Devono decidere: se difendono soltanto gli interessi degli insider, cioè di chi un lavoro regolare stabile lo ha già, allora si tagliano fuori dal dibattito sulla riforma, che è e deve rimanere prioritariamente centrato sugli interessi di chi è fuori dalla cittadella del lavoro regolare.

 

Susanna Camusso ha ipotizzato la creazione di un partito unico della sinistra. Che cosa ne pensa di questa proposta?


La grande novità di queste ultime elezioni è consistita nel fatto che la competizione si è svolta tutta al centro. Questa è la premessa indispensabile per la costruzione di un bipolarismo maturo. Ma perché questa svolta si consolidi occorre che, da un lato, il Partito democratico abbandoni del tutto l’antico principio del “pas d’énemis a gauche” (“nessun nemico a sinistra”, ndr), che per mezzo secolo ha impedito alla sinistra italiana di vincere le elezioni. E che nel centrodestra nasca una nuova formazione capace di rinunciare al populismo e all’estremismo che ha caratterizzato la politica di Silvio Berlusconi nell’ultimo ventennio.
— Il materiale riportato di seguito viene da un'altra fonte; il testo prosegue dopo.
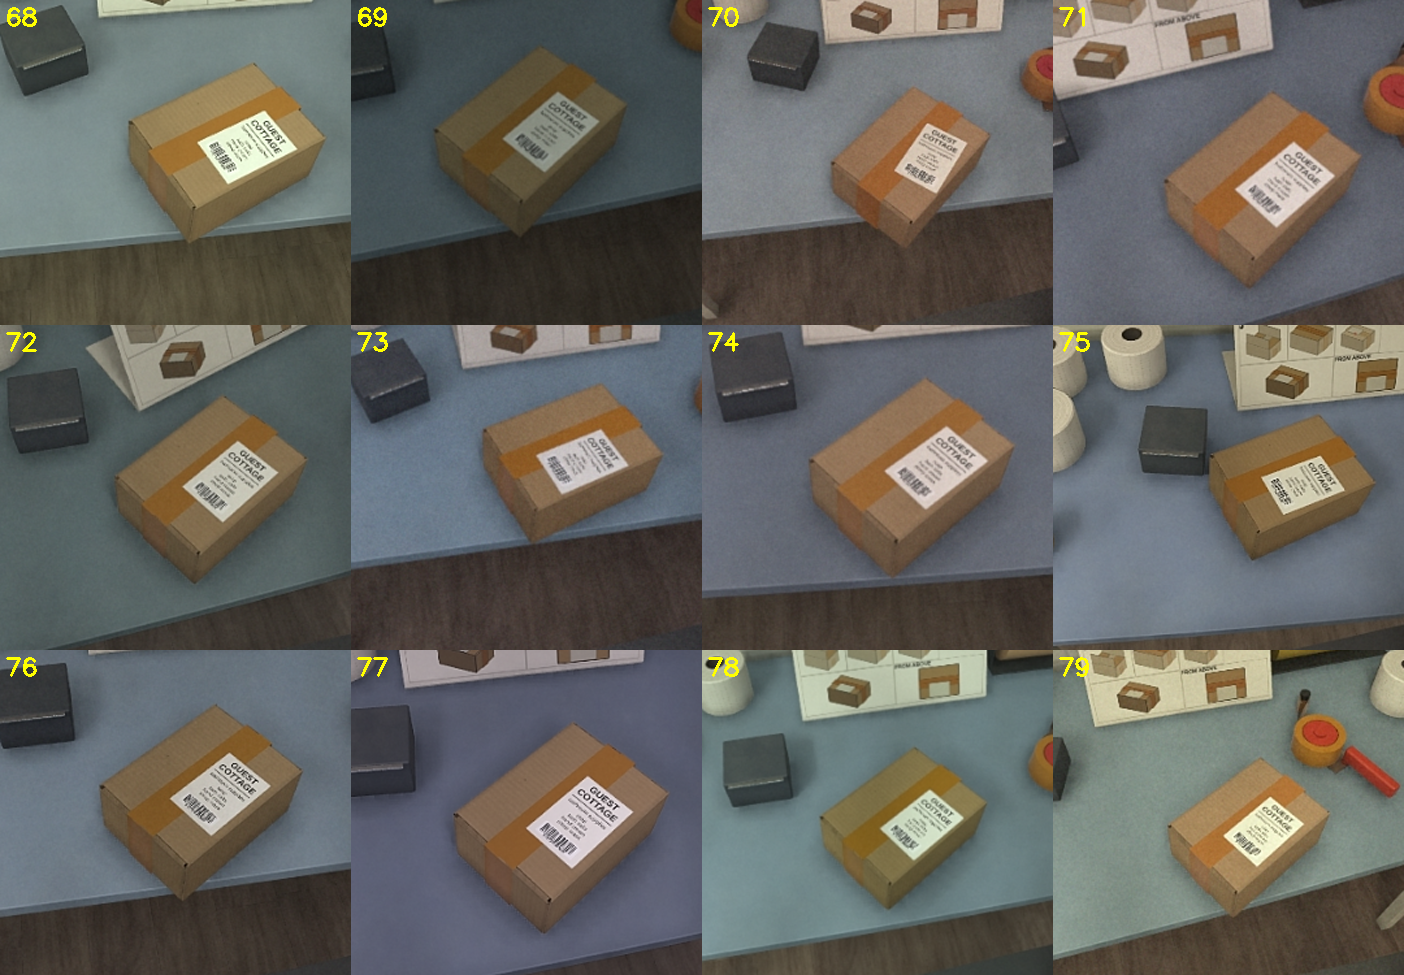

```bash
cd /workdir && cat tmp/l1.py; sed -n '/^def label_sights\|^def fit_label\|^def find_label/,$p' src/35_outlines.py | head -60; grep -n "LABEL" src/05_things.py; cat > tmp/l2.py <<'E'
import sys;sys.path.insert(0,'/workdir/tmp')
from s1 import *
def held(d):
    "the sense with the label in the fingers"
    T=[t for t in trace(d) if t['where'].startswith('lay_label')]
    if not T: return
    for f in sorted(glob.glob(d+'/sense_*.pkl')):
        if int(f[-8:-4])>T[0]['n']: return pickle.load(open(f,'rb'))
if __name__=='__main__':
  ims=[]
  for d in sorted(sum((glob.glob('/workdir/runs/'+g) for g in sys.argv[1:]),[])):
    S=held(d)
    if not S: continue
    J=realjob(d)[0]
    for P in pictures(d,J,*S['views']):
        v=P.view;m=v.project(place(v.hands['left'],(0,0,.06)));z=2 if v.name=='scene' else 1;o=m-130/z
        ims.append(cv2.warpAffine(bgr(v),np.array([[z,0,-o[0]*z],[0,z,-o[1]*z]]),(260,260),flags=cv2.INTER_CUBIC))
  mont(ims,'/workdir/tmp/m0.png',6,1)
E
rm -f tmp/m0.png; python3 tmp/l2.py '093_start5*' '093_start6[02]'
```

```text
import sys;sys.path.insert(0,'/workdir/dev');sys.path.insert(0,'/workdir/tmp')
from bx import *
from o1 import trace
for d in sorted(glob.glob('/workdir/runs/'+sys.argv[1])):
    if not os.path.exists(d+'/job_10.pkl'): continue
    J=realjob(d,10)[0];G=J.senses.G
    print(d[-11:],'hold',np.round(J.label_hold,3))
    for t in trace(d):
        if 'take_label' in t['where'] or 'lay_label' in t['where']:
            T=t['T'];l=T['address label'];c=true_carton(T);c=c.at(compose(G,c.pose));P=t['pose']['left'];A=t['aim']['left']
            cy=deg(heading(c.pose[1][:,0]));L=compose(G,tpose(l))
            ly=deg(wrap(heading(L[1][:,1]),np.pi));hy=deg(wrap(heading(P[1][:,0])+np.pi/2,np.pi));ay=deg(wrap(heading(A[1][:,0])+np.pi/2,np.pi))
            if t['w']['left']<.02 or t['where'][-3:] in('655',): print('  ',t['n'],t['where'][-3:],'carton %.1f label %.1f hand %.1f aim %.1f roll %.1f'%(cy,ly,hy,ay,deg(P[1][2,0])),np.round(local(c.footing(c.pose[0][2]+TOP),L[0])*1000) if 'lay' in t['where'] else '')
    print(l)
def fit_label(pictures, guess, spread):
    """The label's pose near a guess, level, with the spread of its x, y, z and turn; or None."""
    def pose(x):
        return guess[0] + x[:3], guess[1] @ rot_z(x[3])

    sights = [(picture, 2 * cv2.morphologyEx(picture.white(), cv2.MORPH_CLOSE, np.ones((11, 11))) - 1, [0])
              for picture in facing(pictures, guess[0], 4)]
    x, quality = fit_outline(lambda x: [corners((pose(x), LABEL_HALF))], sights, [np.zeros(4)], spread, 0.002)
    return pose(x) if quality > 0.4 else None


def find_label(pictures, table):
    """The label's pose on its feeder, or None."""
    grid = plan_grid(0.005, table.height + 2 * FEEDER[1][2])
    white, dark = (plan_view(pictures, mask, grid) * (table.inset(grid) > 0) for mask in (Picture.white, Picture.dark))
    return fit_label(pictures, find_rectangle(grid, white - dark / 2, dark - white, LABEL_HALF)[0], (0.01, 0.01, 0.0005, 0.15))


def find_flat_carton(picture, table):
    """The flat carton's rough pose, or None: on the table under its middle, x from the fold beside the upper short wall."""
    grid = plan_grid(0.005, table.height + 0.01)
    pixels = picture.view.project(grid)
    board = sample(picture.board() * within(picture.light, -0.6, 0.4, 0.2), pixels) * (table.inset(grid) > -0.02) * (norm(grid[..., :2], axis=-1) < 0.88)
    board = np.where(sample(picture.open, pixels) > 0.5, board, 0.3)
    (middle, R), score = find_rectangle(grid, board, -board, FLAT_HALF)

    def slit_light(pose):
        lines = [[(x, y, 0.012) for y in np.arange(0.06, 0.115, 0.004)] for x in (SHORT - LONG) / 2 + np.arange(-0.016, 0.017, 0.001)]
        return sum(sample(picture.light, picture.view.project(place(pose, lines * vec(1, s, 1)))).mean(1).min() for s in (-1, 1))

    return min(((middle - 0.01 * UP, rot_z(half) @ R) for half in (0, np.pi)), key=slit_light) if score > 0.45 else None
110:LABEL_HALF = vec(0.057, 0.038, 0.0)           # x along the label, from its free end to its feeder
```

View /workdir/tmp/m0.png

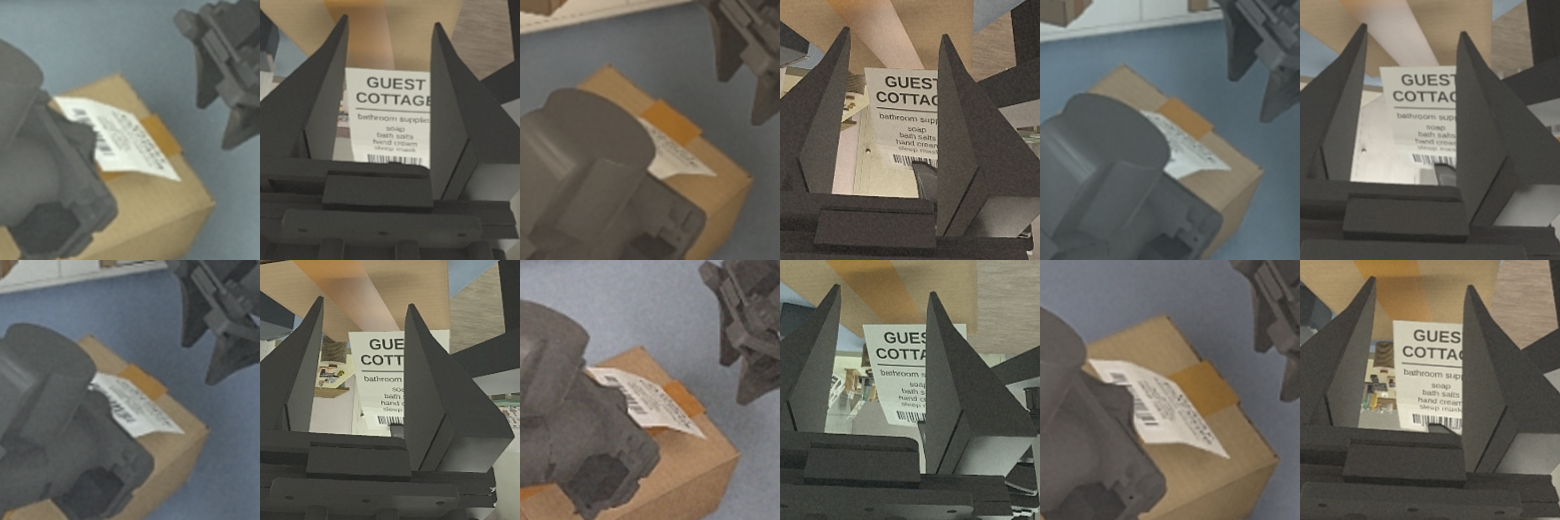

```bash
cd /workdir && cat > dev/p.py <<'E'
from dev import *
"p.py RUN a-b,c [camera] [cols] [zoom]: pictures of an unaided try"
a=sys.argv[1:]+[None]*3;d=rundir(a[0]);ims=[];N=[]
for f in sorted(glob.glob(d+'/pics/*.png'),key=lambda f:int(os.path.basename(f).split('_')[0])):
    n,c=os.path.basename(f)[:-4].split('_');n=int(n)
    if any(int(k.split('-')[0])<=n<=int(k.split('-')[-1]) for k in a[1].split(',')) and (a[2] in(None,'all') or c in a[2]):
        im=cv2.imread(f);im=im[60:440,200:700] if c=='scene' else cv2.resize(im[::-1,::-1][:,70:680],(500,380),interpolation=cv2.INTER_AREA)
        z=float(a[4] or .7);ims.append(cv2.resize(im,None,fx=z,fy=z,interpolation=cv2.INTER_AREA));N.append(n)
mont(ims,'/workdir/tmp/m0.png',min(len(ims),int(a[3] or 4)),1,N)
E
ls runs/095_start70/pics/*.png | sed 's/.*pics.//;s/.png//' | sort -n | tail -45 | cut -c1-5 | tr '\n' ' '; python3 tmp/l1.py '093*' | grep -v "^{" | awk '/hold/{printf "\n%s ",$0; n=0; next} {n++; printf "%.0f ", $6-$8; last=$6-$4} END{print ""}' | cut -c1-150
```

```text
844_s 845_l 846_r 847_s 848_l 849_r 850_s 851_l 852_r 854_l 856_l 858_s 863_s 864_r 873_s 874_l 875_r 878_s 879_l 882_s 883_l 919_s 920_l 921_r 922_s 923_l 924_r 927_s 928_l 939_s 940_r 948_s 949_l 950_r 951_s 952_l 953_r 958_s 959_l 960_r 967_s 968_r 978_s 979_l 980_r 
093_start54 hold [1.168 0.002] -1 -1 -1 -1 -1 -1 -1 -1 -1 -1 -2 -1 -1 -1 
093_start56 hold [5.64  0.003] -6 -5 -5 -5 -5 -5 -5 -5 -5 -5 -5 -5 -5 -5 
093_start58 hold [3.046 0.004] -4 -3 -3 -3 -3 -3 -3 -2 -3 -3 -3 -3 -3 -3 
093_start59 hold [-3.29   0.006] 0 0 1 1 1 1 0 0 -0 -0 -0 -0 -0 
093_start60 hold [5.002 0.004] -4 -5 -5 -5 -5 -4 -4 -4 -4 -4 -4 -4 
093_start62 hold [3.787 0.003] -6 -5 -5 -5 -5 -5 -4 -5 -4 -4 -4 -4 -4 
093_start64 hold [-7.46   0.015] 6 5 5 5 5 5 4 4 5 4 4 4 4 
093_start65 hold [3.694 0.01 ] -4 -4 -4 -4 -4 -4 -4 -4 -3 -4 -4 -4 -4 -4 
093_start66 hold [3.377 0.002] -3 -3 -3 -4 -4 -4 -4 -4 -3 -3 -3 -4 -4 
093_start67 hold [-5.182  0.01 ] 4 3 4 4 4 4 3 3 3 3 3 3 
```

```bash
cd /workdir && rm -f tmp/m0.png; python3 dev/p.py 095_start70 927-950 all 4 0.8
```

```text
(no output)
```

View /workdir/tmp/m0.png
Le due cose si tengono strettamente tra loro: perché a un Pd capace di essere competitivo al centro non potrà più opporsi una destra con forti venature antieuropee o antisistema. Detto questo, credo che il Pd farà bene a non chiudere le porte verso sinistra; ma sempre avendo d’occhio soprattutto il centro. Non con l’idea che anima la proposta di Susanna Camusso, la quale mi sembra rimasta ancora a logiche politiche perdenti del secolo scorso.